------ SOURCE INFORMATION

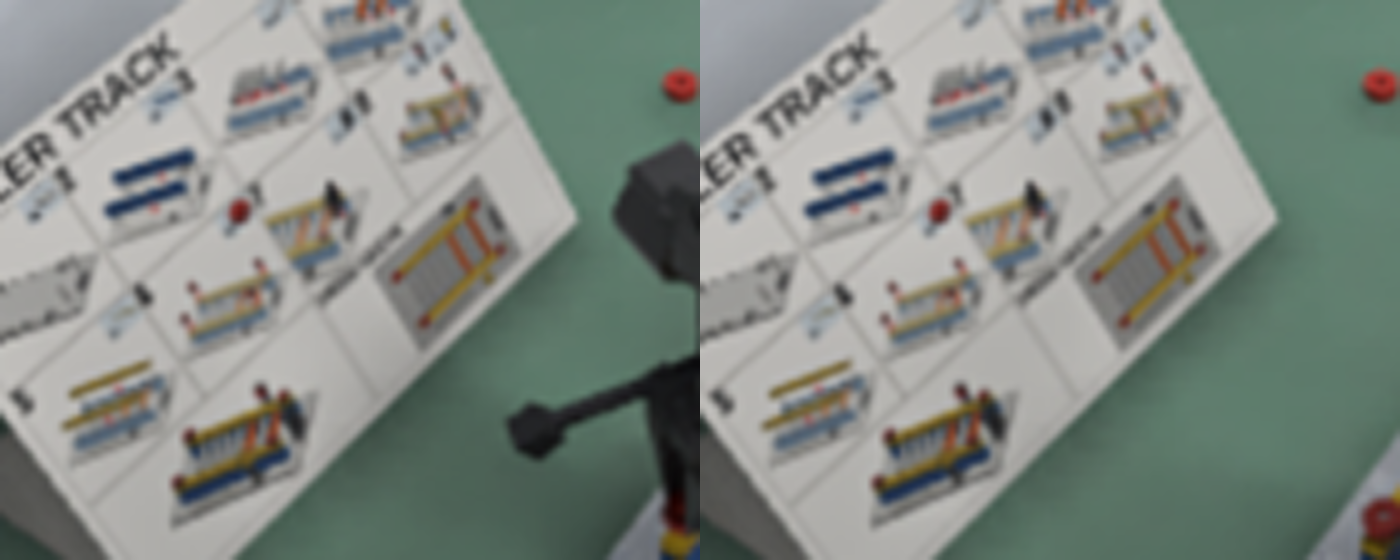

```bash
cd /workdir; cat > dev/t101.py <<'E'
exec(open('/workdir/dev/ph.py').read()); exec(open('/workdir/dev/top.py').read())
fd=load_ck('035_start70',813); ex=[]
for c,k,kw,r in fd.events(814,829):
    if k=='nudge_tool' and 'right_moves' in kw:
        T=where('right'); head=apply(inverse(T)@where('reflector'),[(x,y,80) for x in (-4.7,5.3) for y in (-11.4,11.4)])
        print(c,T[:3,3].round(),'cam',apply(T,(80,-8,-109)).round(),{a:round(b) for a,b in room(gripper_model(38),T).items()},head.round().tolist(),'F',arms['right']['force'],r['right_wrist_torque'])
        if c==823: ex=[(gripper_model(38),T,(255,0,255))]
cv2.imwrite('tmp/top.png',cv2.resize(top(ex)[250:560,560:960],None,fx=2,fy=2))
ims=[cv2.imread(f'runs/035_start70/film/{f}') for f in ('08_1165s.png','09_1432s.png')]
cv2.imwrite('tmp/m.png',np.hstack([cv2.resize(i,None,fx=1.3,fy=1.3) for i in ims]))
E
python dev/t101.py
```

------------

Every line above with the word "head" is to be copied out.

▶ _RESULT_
        T=where('right'); head=apply(inverse(T)@where('reflector'),[(x,y,80) for x in (-4.7,5.3) for y in (-11.4,11.4)])
        print(c,T[:3,3].round(),'cam',apply(T,(80,-8,-109)).round(),{a:round(b) for a,b in room(gripper_model(38),T).items()},head.round().tolist(),'F',arms['right']['force'],r['right_wrist_torque'])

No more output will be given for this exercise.